Habían pasado más de veinte años, había abierto miles y miles de puertas
ajenas, pero aquella continuaba cerrada para él.
Con cuidado, se
metió entre los pilares de su casa y trató de ocultarse bajo una pila de hojas
de diario. Esperó quince, treinta, cuarenta minutos. En su recuerdo, aquel
lugar era más lúgubre de lo que le resultaba ahora. Incluso hasta lo divertía
el hecho de estar escondido. Un tipo grande, un atorrante como él, escondido
bajo una montaña de diarios.
En ese momento
se escucharon ruidos que venían de arriba. La puerta se abrió, con aquel crujido
que tantas veces lo había paralizado. Pies pesados descendieron la escalera.

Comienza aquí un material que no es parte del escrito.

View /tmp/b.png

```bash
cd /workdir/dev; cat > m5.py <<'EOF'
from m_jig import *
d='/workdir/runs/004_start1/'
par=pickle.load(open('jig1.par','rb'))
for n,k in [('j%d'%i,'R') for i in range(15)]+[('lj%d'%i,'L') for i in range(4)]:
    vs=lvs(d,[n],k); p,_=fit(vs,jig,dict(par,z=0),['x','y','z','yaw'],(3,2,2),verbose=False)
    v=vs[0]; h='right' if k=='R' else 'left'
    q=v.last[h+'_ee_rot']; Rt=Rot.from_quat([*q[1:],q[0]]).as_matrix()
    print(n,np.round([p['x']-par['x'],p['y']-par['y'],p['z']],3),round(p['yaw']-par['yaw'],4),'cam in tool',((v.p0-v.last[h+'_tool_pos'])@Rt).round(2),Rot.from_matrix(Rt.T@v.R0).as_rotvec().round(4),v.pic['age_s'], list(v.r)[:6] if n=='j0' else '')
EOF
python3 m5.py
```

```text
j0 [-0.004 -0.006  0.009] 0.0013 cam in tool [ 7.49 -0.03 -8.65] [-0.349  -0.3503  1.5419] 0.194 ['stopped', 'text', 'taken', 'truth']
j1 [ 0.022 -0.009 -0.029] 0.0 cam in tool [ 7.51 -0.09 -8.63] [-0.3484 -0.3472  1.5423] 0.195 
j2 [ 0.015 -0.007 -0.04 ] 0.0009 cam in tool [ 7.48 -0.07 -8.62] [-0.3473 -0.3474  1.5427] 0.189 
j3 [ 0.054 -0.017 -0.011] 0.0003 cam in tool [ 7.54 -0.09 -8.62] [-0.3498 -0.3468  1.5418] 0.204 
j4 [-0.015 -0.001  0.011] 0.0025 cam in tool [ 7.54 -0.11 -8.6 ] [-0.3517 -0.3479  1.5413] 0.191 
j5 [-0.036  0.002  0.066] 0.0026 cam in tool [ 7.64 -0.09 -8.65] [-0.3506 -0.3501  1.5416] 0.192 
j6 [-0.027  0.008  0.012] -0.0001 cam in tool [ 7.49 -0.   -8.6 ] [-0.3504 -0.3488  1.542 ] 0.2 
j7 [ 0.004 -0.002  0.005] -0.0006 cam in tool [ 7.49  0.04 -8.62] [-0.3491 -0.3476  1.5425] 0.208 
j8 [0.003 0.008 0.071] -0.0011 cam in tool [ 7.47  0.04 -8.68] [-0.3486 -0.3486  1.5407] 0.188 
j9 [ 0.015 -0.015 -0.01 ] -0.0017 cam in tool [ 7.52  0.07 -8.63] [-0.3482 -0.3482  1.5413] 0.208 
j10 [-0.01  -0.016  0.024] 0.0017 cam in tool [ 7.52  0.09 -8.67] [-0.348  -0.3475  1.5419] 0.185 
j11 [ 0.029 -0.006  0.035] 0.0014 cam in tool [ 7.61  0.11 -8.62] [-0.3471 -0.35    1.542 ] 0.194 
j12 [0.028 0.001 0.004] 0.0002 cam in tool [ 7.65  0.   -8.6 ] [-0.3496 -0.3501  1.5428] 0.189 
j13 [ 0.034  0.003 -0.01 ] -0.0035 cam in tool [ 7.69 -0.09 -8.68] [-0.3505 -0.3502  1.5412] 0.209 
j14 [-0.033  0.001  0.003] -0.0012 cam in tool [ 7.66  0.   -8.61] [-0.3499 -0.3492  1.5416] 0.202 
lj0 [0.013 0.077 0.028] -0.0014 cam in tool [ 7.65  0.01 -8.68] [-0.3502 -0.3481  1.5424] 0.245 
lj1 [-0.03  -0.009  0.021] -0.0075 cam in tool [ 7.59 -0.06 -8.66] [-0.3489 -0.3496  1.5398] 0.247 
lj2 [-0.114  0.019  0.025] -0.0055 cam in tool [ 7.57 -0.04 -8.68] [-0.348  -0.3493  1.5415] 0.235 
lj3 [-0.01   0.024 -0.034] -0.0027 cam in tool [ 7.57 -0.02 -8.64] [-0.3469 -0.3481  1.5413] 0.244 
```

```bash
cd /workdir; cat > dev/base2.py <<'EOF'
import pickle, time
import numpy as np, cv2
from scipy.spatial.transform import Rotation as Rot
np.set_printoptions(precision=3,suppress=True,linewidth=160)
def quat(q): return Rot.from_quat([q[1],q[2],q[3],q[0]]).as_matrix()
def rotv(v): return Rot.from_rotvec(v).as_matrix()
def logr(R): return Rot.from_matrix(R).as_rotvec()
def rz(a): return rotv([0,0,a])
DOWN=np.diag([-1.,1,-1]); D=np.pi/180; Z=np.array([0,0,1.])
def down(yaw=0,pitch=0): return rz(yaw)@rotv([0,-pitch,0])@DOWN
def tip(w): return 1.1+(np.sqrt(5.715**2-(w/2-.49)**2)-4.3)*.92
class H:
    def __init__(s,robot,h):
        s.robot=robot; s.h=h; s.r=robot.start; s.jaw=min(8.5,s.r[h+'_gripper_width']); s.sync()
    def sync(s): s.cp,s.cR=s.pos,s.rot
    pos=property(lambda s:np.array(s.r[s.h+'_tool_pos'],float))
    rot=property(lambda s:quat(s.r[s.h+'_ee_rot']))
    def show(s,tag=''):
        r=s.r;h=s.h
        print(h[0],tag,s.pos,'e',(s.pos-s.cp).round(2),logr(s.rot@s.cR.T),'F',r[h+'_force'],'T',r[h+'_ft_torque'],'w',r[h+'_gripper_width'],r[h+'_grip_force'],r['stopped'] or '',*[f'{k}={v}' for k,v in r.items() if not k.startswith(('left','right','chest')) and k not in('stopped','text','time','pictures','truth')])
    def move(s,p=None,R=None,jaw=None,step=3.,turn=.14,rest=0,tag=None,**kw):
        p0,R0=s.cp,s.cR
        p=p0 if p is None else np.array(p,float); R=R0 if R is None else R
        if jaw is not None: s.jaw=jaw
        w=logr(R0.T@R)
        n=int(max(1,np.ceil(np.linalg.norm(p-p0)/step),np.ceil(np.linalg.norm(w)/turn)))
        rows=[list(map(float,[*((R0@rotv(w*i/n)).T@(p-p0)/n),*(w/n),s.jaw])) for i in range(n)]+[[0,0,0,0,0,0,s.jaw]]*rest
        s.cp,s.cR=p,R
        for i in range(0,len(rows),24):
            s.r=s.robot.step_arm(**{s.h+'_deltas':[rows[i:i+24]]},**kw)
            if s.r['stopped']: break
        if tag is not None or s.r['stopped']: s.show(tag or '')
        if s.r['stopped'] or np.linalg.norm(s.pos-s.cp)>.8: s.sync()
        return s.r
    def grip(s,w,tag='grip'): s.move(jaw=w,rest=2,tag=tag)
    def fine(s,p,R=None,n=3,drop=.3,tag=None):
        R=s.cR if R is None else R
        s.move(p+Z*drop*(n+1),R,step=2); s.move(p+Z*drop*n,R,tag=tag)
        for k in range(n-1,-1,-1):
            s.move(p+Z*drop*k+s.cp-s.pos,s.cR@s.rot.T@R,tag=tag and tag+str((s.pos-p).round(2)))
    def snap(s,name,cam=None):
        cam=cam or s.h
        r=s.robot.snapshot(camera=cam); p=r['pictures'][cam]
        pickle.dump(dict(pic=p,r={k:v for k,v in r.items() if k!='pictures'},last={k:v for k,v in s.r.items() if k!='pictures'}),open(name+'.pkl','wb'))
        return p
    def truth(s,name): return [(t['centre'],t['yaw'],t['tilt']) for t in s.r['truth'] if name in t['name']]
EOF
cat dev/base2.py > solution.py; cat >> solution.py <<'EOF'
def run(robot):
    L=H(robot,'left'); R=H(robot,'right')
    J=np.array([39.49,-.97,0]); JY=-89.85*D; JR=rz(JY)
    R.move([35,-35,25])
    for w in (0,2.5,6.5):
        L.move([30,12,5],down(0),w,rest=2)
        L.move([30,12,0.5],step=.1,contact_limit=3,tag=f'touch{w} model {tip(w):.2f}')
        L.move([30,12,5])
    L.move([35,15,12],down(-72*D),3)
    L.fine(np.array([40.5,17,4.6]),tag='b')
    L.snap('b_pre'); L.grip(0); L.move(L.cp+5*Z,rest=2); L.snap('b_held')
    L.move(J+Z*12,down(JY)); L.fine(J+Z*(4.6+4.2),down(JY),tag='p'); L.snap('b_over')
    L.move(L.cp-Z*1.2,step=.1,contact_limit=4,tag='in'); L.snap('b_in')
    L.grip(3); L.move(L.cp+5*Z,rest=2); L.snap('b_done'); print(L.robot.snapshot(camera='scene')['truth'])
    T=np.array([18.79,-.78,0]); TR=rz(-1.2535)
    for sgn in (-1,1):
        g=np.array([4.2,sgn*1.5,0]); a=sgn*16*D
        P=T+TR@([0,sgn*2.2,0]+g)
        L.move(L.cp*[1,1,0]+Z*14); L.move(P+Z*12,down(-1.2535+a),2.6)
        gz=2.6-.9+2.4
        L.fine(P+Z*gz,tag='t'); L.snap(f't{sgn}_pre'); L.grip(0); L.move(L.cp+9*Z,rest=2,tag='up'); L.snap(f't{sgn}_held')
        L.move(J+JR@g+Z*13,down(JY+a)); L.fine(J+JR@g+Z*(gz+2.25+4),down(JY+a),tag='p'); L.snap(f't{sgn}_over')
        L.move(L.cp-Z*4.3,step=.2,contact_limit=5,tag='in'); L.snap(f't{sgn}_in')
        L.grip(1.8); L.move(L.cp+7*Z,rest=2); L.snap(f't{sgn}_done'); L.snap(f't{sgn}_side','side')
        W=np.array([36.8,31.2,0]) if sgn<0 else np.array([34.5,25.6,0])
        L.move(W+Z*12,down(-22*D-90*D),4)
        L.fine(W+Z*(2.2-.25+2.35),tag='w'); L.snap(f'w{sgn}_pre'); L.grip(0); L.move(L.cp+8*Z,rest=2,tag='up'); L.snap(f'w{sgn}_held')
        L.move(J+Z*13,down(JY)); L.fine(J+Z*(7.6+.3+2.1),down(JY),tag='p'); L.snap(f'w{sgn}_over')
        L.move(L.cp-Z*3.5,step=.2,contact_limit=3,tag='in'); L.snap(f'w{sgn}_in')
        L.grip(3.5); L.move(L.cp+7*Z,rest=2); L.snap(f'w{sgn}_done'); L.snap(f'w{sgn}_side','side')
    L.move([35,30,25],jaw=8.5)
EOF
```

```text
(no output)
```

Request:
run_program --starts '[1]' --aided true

Los zapatos de su padre avanzaban sin separarse del suelo, incapaces de
soportar el peso de mil y una borracheras. Poco a poco, sin darse cuenta,
Frattini fue emergiendo de su escondite.
Entonces lo vio.
Su primera
reacción fue la de protegerse, tal vez por eso retrocedió otra vez hacia los
pilares, debajo de la casa. Hacía años que no lo veía, y aunque su apariencia
no sólo ya no lo asustaba, sino que además era mucho más pequeña de lo que
recordaba, Frattini volvió a sentir miedo por su padre, por aquellas manos nudosas
que sostenían un cigarrillo Brasil encendido hacía siglos y que nunca acababa
de consumirse.
Lo vio alejarse,
lo vio salir del conventillo. Sólo entonces Frattini tomó coraje y salió de su
escondite. Mientras subía las escaleras, el patio comenzó a llenarse de vecinos
que se lavaban y peinaban antes de ir al trabajo y lo saludaban con gestos cansinos.
Llamó a la
puerta. Estela lo abrazó al verlo.
Frattini entró a
la casa y fue directo hacia Mirtha. La besó en la frente, y durante los pocos
segundos que la tuvo entre sus brazos, pudo sentir sus huesos faltos de carne,
el temblor de sus brazos, la debilidad de todo su cuerpo.
-
Carlitos, viniste… - dijo Mirtha.
-
Hola, mamá – dijo él mientras se sentaba junto a
ella.
Estela preparó
mate y, mientras le cebaba uno a su hermano, le ordenó a sus hermanas que se
apuraran si no querían llegar tarde a la escuela. Sin embargo, cuando Francisca
y Juana estaban por salir, su madre les pidió que se quedaran. Las chicas
miraron a Estela buscando su aprobación.
-
Tienen que estudiar – dijo ella.
-
Dejalas que se queden, mamá quiere que estén acá
– intercedió Frattini.
-
¿Vos venís una vez cada tanto y encima me decís
lo que tienen que hacer?
Su hermana
estaba furiosa.
-
Mandás vos, Estela – dijo Frattini.
-
Por favor, Estelita – dijeron las niñas a coro.
Entonces Mirtha
se incorporó en la cama, soltado un gemido de furia. Con las manos, se tomaba
la cabeza y, mirando a Frattini, dijo:
-
Sacame la cabeza, no aguanto más.
Él se acomodó en
la cama, de modo que Mirtha pudiera reposar la cabeza en su pecho. Así se
quedó, respirando cada vez más lentamente, mientras Frattini le acariciaba el
cabello. Un rato, un siglo después, vio que sus tres hermanas empezaban a llorar,
que se tomaban la cabeza y se arrodillaban ante la cama.
No sabía por
qué.
No quería
saberlo.
Tan sólo quería
quedarse así, llorando, acariciando a Mirtha, susurrándole cosas al oído sin
importarle que ya no pudiera escucharlo.